Case Name: UNITED STATES v. ROUNTREE
Court: United States Court of Appeals for the Fifth Circuit
Jurisdiction: United States
Decision Date: 1944-04-26
Citations: 141 F.2d 1009
Docket Number: No. 10895
Parties: UNITED STATES v. ROUNTREE.
Judges: Before HUTCHESON, HOLMES, and WALLER, Circuit Judges.
Reporter: Federal Reporter 2d Series
Volume: 141
Pages: 1009–1010

Head Matter:
UNITED STATES v. ROUNTREE.
No. 10895.
Circuit Court of Appeals, Fifth Circuit.
April 26, 1944.
Keith L. Seegmiller, Atty., Department of Justice, of Washington, D. C., Malcolm E. Lafargue, U. S. Atty., of Shreveport, La., and Roy J. Goss, Atty., Department of Justice, of Jackson, Miss., for appellant.
B. B. McClendon and Henry Edmonds, both of Jackson, Miss., for appellee.
Before HUTCHESON, HOLMES, and WALLER, Circuit Judges.

Opinion:
WALLER, Circuit Judge.
Appellee, claiming total and permanent disability, recovered a judgment under his converted war risk insurance. He claimed that he had been totally and permanently disabled from January 28, 1935, from heart disease, asthma, and other afflictions. The policies of the plaintiff had lapsed and had been reinstated on numerous occasions, the last being on April 16, 1928. Another date of reinstatement was September 12, 1922. The Government alleges that these reinstatements were each fraudulently obtained for the reason that the defendant had falsely stated in his applications for reinstatement that he had never been treated for any disease of the throat, lungs, or heart.
In 1933, and again in 1935, plaintiff applied for a pension for disability claimed to have resulted from his service in the Navy between January 8, 1918, and July 1, 1919, in which applications he undertook to show that he had asthma and heart trouble while still in the service. In 1935 his disability was acknowledged by the Veterans' Administration and he began drawing a pension of $100 per month. We are confronted with the paradoxical situation of the assertion in 1928 of the soundness of the appellee and of no trouble of the heart and lungs on the one hand, and on the other hand the assertion in his application for pension in 1933 and 1935 that he had had heart trouble and asthma since he was in the service. Attempting to explain these contradictions the appellee says that he did not know in 1922 and in 1928, nor until after the Veterans' Administration recognized and diagnosed his ailment properly in 1935, that he had been suffering in the years past with asthma and heart trouble, and that after he obtained this information from the Veterans' Administration in 1935 and viewed in retrospect his condition and symptoms, as well as the long-prior pronouncements of various doctors, he then realized that he had had these troubles all the time. Insisting in the court below and here that his answers to the questions in his application for reinstatement were in good faith and in accordance with the best of his knowledge and belief, he urges upon us that recovery should not be denied merely because his answers, made in ignorance of his true condition, were, from a pathological standpoint, untrue.

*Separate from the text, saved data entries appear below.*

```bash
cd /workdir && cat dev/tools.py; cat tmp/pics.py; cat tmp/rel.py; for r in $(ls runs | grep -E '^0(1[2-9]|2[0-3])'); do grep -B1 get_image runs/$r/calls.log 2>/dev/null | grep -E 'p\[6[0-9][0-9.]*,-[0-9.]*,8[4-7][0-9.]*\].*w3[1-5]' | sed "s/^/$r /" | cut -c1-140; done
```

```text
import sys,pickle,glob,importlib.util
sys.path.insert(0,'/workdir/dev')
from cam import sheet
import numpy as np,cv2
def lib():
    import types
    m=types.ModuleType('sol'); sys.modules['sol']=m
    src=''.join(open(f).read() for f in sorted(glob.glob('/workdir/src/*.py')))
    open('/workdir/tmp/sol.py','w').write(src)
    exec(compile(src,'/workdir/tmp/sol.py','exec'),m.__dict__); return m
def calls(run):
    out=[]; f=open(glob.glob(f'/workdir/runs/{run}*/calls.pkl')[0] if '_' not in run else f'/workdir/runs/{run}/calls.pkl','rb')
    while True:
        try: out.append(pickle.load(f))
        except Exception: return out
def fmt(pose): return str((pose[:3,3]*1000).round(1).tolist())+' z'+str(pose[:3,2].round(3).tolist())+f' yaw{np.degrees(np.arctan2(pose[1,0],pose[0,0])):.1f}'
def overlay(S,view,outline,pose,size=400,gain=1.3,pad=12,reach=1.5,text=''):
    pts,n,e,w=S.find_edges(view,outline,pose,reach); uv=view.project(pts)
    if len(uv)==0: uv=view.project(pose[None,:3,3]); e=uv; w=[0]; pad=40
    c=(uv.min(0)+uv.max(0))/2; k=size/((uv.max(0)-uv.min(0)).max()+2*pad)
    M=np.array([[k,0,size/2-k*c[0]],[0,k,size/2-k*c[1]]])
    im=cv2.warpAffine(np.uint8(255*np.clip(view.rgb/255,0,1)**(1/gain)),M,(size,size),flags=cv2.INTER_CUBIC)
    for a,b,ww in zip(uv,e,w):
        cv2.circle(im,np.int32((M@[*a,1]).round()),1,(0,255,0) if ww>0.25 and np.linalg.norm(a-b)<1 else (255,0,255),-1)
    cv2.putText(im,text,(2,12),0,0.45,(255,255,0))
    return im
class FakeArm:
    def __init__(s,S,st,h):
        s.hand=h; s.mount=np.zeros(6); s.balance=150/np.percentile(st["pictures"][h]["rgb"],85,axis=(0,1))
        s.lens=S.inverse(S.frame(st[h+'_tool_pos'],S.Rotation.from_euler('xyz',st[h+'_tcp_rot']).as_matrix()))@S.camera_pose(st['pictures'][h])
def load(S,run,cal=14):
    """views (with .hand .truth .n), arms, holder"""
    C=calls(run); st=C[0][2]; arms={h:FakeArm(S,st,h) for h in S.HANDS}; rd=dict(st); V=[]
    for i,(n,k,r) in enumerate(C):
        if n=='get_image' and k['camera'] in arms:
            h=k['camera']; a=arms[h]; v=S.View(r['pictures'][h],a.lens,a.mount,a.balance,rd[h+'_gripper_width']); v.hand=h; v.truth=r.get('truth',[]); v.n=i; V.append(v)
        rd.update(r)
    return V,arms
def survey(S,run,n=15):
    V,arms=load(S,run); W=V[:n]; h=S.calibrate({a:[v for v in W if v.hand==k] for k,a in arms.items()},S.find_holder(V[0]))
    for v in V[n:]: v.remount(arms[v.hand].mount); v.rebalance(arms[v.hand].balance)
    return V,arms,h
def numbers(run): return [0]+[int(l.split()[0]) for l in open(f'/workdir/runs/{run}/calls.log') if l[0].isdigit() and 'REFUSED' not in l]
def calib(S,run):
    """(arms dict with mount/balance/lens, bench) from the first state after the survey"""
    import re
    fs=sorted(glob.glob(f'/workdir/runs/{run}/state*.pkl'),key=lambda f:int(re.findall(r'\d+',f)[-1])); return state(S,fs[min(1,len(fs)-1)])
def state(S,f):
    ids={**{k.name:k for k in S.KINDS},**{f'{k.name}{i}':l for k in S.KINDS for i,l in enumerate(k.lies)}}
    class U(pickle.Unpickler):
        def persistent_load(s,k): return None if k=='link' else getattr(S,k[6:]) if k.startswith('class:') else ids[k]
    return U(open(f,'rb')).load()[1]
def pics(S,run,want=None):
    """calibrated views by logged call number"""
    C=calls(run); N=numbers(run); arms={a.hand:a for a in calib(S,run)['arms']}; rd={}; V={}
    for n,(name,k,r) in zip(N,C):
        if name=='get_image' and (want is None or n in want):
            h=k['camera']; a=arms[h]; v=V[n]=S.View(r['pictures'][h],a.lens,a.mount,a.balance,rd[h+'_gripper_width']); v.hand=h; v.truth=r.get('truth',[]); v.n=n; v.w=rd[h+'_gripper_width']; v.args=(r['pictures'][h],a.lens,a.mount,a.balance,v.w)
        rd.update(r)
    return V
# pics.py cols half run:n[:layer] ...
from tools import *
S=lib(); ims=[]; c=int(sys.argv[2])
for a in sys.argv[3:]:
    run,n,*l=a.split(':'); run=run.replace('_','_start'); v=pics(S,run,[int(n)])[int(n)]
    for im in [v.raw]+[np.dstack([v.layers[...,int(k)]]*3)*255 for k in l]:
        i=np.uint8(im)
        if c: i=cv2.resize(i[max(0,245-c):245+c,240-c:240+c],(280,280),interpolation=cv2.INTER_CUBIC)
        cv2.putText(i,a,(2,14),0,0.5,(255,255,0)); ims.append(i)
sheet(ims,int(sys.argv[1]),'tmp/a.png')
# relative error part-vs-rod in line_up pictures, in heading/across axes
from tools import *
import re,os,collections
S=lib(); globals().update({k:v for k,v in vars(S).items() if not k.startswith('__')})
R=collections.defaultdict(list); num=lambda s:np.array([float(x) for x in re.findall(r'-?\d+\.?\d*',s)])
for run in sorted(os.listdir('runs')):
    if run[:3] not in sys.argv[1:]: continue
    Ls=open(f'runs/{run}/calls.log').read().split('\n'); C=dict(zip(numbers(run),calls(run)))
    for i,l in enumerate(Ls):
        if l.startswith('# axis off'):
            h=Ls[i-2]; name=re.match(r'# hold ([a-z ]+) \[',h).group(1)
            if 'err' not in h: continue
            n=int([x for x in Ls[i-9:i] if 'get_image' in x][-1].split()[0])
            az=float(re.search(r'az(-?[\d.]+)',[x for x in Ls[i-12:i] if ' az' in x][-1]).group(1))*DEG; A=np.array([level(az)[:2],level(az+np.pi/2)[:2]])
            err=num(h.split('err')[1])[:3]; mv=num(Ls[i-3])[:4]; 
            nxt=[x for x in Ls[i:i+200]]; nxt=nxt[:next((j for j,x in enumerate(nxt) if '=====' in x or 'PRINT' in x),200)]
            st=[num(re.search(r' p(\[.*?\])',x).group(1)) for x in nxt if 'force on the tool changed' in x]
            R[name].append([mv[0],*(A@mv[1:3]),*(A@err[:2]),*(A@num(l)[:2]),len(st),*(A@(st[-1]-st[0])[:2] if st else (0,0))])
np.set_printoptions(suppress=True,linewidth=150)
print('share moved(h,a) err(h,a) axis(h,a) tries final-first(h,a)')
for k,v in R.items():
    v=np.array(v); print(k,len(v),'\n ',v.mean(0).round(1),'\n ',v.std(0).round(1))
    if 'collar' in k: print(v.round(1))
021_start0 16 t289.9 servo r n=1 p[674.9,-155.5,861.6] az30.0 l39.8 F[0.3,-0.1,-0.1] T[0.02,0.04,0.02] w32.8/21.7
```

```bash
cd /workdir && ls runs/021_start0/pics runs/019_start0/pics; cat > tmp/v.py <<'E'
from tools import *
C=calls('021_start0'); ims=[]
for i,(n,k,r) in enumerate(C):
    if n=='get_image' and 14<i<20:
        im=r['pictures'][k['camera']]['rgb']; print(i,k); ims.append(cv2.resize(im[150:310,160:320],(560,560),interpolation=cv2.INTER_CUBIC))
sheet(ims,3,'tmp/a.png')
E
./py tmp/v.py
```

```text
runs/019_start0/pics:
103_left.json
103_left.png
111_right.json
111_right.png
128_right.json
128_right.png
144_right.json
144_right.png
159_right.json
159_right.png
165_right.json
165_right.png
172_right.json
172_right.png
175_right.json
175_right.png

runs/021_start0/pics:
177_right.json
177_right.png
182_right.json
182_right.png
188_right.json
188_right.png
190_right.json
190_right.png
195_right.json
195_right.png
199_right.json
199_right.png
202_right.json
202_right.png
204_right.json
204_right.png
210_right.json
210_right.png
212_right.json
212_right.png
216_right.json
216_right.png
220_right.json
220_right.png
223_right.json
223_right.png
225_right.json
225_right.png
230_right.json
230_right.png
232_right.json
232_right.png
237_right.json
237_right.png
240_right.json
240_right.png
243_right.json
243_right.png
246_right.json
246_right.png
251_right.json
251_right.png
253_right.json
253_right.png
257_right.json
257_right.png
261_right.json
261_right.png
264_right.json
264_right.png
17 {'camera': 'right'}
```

The jury below did not believe that his answers were fraudulent and untrue. It was the trier of the facts and we cannot say that there is no substantial evidence to support the verdict. The issue was chiefly one of good faith as to whether the answers were true to the best of the appellee's knowledge and belief. The answers were not warranties. The factual issue was fairly submitted to the jury, which, after hearing the testimony of plaintiff and all witnesses, concluded that the plaintiff did not' know or believe on the dates of the reinstatements in question that he had ever been treated for any diseases of the throat, heart, or lungs, and that his statements to the contrary were made retrospectively and in view of the diagnoses in 1935.
To the unprejudiced non-medical layman it is difficult to perceive how one could suffer with either heart trouble or asthma over such a long period of time and not recognize it. Particularly is this difficult in view of his letter of July 28, 1924, when he wrote Dr. Elliott that he had not suffered from the "asthmatic attack" since returning from New Orleans. He says however, that Dr. Elliott advised him to have his tonsils taken out, and that after he had done so no further attacks had been experienced. He then attributed his affliction to bad tonsils rather than to asthma.
Be that as it may, it was the function of the jury to make the decision, and we will not say that the verdict is unsupported by the evidence. The judgment of the lower court is affirmed.